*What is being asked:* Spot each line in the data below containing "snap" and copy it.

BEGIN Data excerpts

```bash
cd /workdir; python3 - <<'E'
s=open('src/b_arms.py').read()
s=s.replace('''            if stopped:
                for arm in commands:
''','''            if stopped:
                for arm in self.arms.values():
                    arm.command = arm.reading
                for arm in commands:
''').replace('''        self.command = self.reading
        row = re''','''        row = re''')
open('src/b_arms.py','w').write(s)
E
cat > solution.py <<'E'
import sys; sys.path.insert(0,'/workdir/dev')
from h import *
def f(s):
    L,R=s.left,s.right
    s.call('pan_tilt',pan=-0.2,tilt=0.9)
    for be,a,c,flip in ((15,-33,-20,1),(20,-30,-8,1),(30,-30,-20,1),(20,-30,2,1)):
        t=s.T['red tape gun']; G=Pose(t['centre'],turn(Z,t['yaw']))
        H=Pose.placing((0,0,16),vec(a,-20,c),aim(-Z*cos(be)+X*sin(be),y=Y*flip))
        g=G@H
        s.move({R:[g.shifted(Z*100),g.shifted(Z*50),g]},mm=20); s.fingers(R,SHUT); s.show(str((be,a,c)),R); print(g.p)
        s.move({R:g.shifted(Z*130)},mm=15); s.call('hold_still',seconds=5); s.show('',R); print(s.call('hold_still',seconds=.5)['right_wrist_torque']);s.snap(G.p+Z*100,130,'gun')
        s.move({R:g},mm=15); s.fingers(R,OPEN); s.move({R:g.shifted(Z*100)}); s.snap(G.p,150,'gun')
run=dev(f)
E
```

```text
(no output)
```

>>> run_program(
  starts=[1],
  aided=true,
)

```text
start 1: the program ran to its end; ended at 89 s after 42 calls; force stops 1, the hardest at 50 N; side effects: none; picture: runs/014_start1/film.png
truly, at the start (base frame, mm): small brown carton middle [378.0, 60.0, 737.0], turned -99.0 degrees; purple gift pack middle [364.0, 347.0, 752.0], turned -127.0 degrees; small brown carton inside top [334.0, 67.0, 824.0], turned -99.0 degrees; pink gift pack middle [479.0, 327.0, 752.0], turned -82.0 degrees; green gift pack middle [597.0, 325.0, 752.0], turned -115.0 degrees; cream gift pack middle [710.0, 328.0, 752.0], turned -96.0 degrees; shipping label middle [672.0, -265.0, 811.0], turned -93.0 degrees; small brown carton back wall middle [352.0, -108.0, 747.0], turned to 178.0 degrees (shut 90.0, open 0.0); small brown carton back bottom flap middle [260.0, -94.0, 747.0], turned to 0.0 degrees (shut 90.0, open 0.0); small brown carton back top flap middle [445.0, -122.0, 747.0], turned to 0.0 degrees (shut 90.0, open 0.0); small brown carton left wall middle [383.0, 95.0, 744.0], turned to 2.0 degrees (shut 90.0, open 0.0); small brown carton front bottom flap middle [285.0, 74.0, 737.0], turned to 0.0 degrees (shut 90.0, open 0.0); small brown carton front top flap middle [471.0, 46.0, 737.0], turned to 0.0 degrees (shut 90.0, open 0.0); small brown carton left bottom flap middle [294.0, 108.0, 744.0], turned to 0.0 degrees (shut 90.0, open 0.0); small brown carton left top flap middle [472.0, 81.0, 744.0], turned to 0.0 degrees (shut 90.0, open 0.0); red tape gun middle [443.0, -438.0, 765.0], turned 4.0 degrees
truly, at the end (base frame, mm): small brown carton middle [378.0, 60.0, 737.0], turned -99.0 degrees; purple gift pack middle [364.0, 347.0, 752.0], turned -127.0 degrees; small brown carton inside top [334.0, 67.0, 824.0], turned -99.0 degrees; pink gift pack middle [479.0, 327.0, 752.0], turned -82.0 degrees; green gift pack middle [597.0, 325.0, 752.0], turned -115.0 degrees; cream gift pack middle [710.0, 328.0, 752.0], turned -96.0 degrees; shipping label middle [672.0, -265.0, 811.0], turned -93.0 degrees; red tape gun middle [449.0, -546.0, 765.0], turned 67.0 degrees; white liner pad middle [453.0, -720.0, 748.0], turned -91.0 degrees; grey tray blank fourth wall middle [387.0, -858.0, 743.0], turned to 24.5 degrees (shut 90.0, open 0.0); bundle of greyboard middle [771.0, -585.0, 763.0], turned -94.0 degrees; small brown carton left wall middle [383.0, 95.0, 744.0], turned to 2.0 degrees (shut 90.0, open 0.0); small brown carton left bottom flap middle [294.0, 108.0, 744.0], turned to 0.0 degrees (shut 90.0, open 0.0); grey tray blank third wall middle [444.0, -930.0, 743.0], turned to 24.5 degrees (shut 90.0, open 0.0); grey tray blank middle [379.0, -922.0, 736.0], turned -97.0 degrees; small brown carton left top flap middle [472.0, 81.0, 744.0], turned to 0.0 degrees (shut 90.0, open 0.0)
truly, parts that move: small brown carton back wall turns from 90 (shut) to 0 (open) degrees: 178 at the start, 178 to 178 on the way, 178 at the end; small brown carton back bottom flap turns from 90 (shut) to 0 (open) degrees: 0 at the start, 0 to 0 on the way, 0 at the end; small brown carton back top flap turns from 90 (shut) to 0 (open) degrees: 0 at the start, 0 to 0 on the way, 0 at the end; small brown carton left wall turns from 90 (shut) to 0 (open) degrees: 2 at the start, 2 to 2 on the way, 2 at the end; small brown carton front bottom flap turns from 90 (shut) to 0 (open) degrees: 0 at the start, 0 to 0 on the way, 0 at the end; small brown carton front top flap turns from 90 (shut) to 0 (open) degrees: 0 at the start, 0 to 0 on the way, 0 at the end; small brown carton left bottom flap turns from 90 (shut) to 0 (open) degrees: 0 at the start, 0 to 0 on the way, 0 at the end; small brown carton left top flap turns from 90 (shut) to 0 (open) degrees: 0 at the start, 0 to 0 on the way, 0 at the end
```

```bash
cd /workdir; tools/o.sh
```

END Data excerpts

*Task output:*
        s.move({R:g.shifted(Z*130)},mm=15); s.call('hold_still',seconds=5); s.show('',R); print(s.call('hold_still',seconds=.5)['right_wrist_torque']);s.snap(G.p+Z*100,130,'gun')
        s.move({R:g},mm=15); s.fingers(R,OPEN); s.move({R:g.shifted(Z*100)}); s.snap(G.p,150,'gun')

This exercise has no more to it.